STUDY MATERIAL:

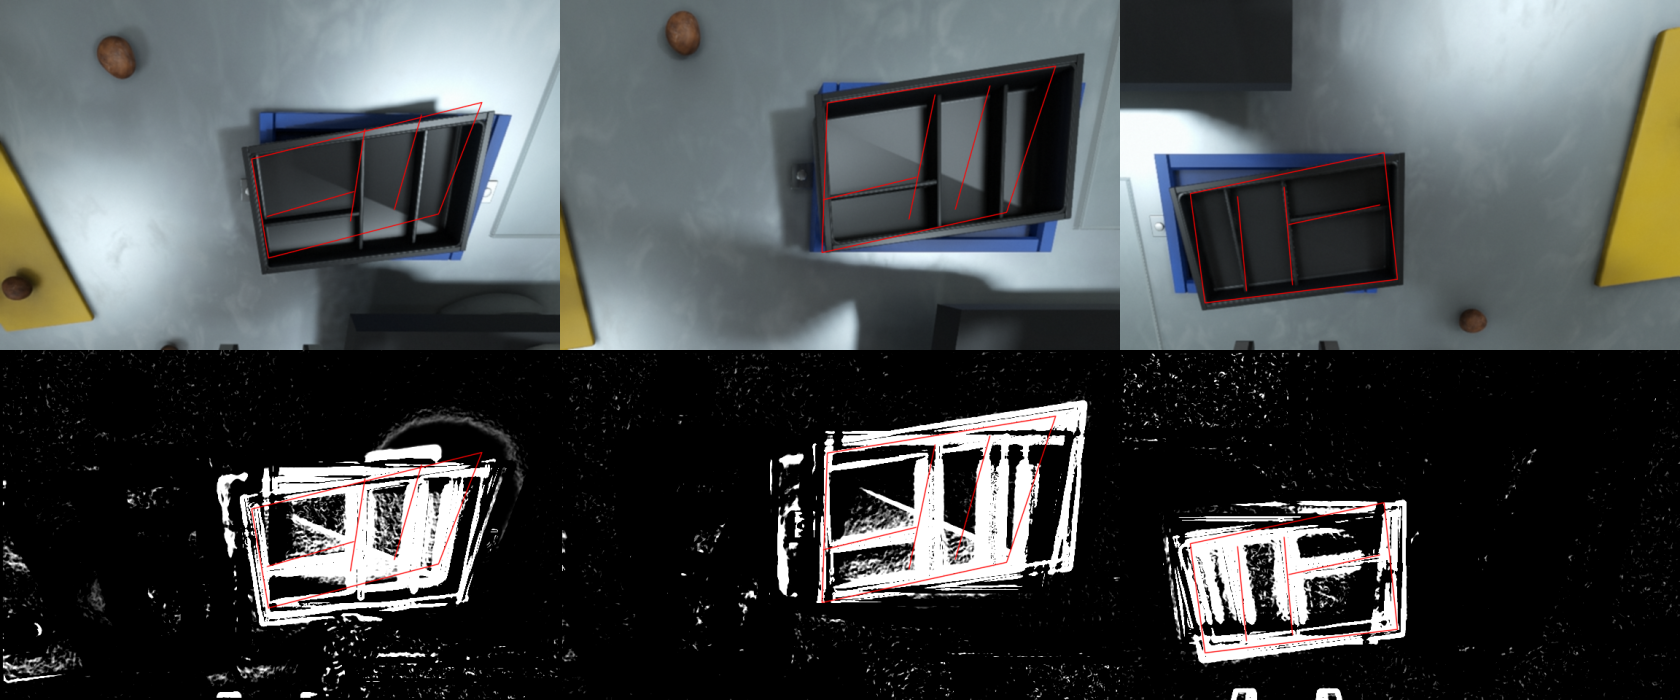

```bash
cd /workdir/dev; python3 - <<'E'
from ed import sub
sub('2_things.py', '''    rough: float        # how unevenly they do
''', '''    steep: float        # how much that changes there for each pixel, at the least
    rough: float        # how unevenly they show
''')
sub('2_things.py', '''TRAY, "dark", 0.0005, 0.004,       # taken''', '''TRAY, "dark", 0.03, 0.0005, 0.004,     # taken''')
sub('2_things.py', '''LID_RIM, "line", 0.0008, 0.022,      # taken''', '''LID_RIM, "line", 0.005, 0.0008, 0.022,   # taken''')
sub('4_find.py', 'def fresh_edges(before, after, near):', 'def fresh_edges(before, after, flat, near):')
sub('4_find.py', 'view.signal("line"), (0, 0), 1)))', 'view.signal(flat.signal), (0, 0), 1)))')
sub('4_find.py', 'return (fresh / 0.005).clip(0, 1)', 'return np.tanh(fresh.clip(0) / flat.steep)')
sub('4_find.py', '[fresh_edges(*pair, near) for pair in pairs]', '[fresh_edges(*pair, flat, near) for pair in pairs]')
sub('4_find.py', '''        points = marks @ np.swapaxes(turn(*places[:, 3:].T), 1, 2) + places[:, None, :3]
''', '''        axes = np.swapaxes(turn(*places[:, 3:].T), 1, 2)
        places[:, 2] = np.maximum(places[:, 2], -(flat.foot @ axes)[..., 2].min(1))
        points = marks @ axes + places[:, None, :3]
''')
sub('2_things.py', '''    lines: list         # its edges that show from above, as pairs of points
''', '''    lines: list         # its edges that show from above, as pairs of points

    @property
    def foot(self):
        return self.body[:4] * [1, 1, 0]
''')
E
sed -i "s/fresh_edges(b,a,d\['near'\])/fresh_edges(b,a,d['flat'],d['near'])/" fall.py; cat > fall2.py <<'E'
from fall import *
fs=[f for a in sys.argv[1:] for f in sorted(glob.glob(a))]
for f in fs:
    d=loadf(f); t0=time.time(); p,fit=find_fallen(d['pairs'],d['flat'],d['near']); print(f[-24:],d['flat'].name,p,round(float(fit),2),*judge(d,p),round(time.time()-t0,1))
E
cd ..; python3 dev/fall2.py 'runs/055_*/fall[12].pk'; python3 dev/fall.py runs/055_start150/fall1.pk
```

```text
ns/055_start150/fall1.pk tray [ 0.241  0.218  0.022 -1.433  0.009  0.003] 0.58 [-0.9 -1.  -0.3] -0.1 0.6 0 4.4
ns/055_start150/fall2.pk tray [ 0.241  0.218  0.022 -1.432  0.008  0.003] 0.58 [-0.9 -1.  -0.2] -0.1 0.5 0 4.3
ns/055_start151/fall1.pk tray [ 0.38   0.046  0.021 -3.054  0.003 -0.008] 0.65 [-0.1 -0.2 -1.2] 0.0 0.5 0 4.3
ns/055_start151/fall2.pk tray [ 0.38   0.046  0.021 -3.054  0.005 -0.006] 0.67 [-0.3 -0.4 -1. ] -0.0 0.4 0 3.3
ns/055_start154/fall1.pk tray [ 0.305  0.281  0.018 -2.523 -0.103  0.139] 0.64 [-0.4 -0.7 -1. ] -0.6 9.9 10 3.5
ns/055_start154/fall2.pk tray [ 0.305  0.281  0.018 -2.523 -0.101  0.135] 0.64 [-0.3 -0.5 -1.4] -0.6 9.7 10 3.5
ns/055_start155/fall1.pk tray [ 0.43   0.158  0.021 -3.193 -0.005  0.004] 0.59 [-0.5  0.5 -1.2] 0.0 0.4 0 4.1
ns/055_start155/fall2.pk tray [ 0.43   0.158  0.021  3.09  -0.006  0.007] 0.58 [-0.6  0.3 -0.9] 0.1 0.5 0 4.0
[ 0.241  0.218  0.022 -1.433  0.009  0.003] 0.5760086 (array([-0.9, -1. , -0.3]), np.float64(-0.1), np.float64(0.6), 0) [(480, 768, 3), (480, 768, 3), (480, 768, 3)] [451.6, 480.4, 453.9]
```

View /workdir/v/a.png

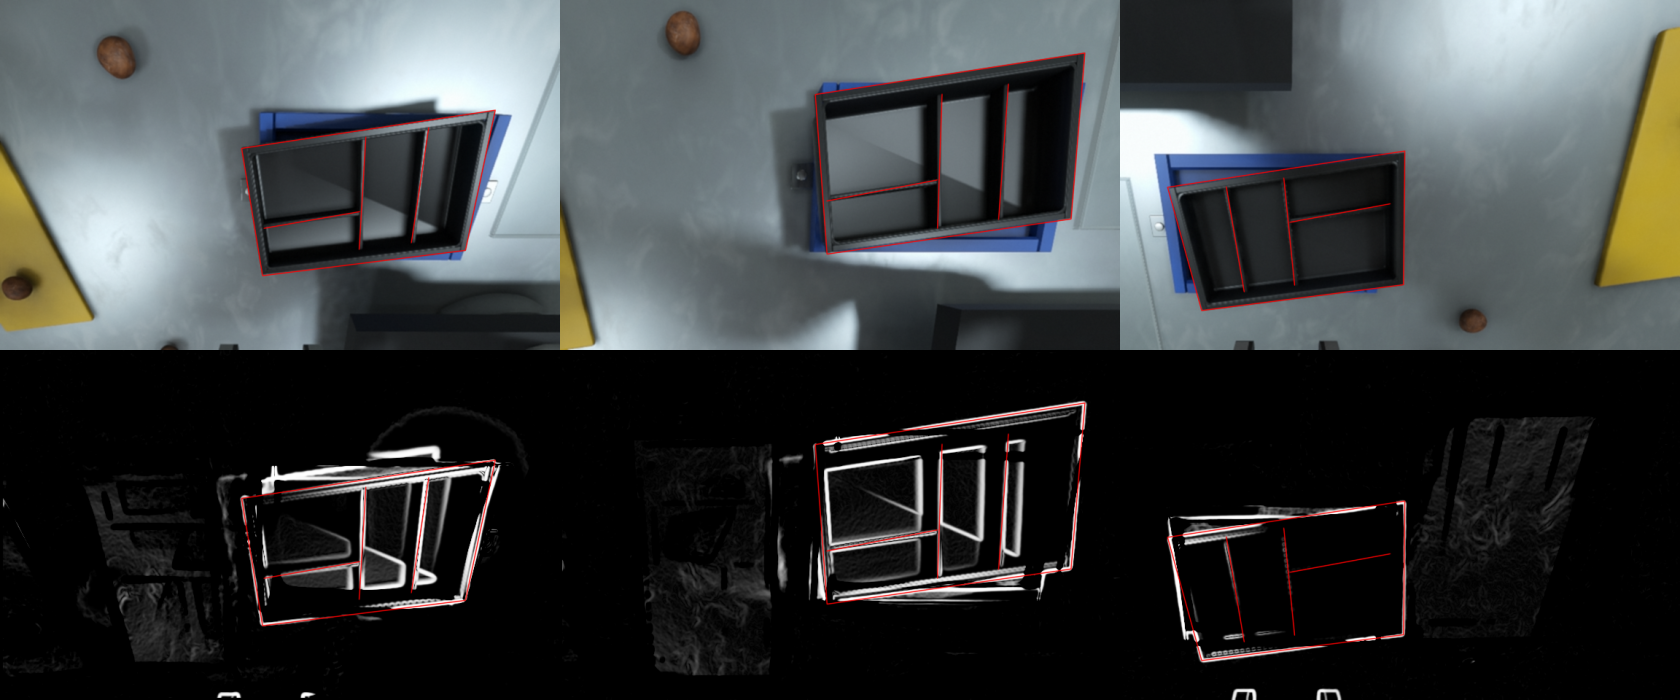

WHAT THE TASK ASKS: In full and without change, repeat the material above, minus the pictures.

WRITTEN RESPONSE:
```bash
cd /workdir/dev; python3 - <<'E'
from ed import sub
sub('2_things.py', '''    rough: float        # how unevenly they do
''', '''    steep: float        # how much that changes there for each pixel, at the least
    rough: float        # how unevenly they show
''')
sub('2_things.py', '''TRAY, "dark", 0.0005, 0.004,       # taken''', '''TRAY, "dark", 0.03, 0.0005, 0.004,     # taken''')
sub('2_things.py', '''LID_RIM, "line", 0.0008, 0.022,      # taken''', '''LID_RIM, "line", 0.005, 0.0008, 0.022,   # taken''')
sub('4_find.py', 'def fresh_edges(before, after, near):', 'def fresh_edges(before, after, flat, near):')
sub('4_find.py', 'view.signal("line"), (0, 0), 1)))', 'view.signal(flat.signal), (0, 0), 1)))')
sub('4_find.py', 'return (fresh / 0.005).clip(0, 1)', 'return np.tanh(fresh.clip(0) / flat.steep)')
sub('4_find.py', '[fresh_edges(*pair, near) for pair in pairs]', '[fresh_edges(*pair, flat, near) for pair in pairs]')
sub('4_find.py', '''        points = marks @ np.swapaxes(turn(*places[:, 3:].T), 1, 2) + places[:, None, :3]
''', '''        axes = np.swapaxes(turn(*places[:, 3:].T), 1, 2)
        places[:, 2] = np.maximum(places[:, 2], -(flat.foot @ axes)[..., 2].min(1))
        points = marks @ axes + places[:, None, :3]
''')
sub('2_things.py', '''    lines: list         # its edges that show from above, as pairs of points
''', '''    lines: list         # its edges that show from above, as pairs of points

    @property
    def foot(self):
        return self.body[:4] * [1, 1, 0]
''')
E
sed -i "s/fresh_edges(b,a,d\['near'\])/fresh_edges(b,a,d['flat'],d['near'])/" fall.py; cat > fall2.py <<'E'
from fall import *
fs=[f for a in sys.argv[1:] for f in sorted(glob.glob(a))]
for f in fs:
    d=loadf(f); t0=time.time(); p,fit=find_fallen(d['pairs'],d['flat'],d['near']); print(f[-24:],d['flat'].name,p,round(float(fit),2),*judge(d,p),round(time.time()-t0,1))
E
cd ..; python3 dev/fall2.py 'runs/055_*/fall[12].pk'; python3 dev/fall.py runs/055_start150/fall1.pk
```

```text
ns/055_start150/fall1.pk tray [ 0.241  0.218  0.022 -1.433  0.009  0.003] 0.58 [-0.9 -1.  -0.3] -0.1 0.6 0 4.4
ns/055_start150/fall2.pk tray [ 0.241  0.218  0.022 -1.432  0.008  0.003] 0.58 [-0.9 -1.  -0.2] -0.1 0.5 0 4.3
ns/055_start151/fall1.pk tray [ 0.38   0.046  0.021 -3.054  0.003 -0.008] 0.65 [-0.1 -0.2 -1.2] 0.0 0.5 0 4.3
ns/055_start151/fall2.pk tray [ 0.38   0.046  0.021 -3.054  0.005 -0.006] 0.67 [-0.3 -0.4 -1. ] -0.0 0.4 0 3.3
ns/055_start154/fall1.pk tray [ 0.305  0.281  0.018 -2.523 -0.103  0.139] 0.64 [-0.4 -0.7 -1. ] -0.6 9.9 10 3.5
ns/055_start154/fall2.pk tray [ 0.305  0.281  0.018 -2.523 -0.101  0.135] 0.64 [-0.3 -0.5 -1.4] -0.6 9.7 10 3.5
ns/055_start155/fall1.pk tray [ 0.43   0.158  0.021 -3.193 -0.005  0.004] 0.59 [-0.5  0.5 -1.2] 0.0 0.4 0 4.1
ns/055_start155/fall2.pk tray [ 0.43   0.158  0.021  3.09  -0.006  0.007] 0.58 [-0.6  0.3 -0.9] 0.1 0.5 0 4.0
[ 0.241  0.218  0.022 -1.433  0.009  0.003] 0.5760086 (array([-0.9, -1. , -0.3]), np.float64(-0.1), np.float64(0.6), 0) [(480, 768, 3), (480, 768, 3), (480, 768, 3)] [451.6, 480.4, 453.9]
```

View /workdir/v/a.png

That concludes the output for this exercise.